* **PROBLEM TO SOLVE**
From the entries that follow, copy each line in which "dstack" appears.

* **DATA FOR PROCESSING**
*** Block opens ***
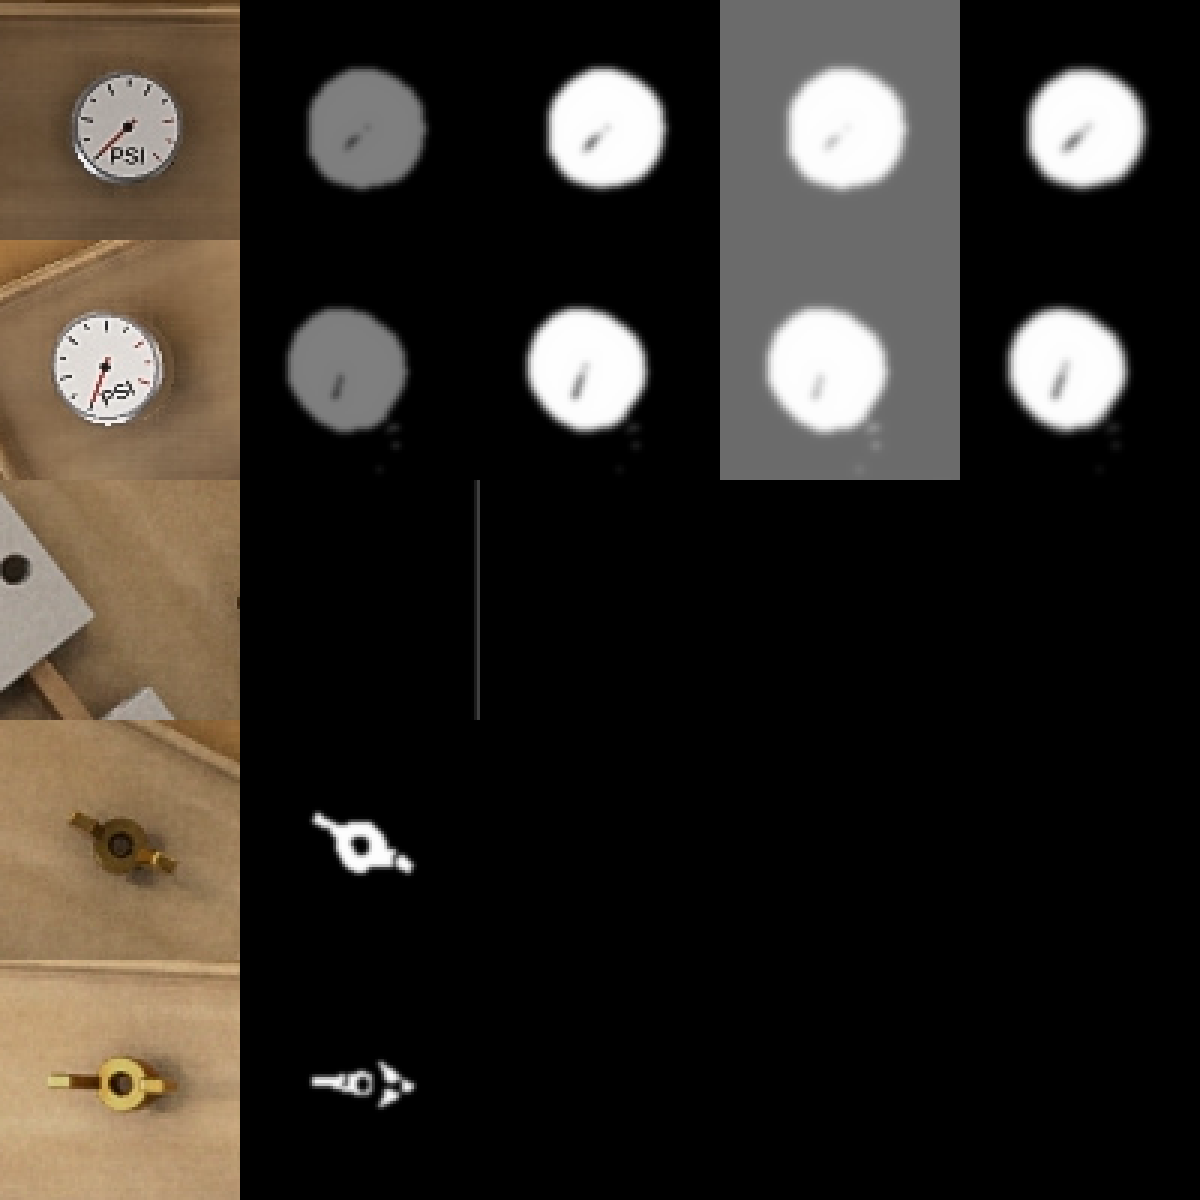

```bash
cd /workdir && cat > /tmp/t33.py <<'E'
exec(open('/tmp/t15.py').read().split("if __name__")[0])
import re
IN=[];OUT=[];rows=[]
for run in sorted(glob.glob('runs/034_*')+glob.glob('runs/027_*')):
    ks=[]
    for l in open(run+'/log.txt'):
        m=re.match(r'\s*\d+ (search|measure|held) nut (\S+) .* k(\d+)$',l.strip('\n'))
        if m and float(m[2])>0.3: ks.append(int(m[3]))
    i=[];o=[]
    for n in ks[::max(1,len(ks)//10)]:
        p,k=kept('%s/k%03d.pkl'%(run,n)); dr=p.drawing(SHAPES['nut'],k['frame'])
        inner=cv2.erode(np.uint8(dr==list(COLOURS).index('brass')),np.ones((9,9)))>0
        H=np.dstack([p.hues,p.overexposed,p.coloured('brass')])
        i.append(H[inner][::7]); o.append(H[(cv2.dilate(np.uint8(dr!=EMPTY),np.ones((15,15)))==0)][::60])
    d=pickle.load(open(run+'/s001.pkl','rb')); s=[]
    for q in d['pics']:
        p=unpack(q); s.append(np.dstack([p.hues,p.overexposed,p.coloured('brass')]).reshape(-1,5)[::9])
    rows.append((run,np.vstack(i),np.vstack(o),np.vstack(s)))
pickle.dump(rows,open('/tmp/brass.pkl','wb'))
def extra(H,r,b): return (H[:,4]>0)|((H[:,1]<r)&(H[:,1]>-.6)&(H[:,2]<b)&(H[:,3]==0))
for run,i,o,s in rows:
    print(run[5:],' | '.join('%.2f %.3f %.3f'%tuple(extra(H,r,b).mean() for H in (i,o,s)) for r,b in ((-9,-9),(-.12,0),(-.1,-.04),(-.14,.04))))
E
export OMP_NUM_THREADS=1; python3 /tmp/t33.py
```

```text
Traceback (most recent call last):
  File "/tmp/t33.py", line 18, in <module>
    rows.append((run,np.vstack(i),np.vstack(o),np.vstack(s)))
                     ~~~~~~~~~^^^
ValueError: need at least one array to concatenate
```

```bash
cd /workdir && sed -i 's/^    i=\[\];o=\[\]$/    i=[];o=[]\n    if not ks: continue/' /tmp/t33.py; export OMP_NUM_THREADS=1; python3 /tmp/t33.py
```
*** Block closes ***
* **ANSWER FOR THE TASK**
        H=np.dstack([p.hues,p.overexposed,p.coloured('brass')])
        p=unpack(q); s.append(np.dstack([p.hues,p.overexposed,p.coloured('brass')]).reshape(-1,5)[::9])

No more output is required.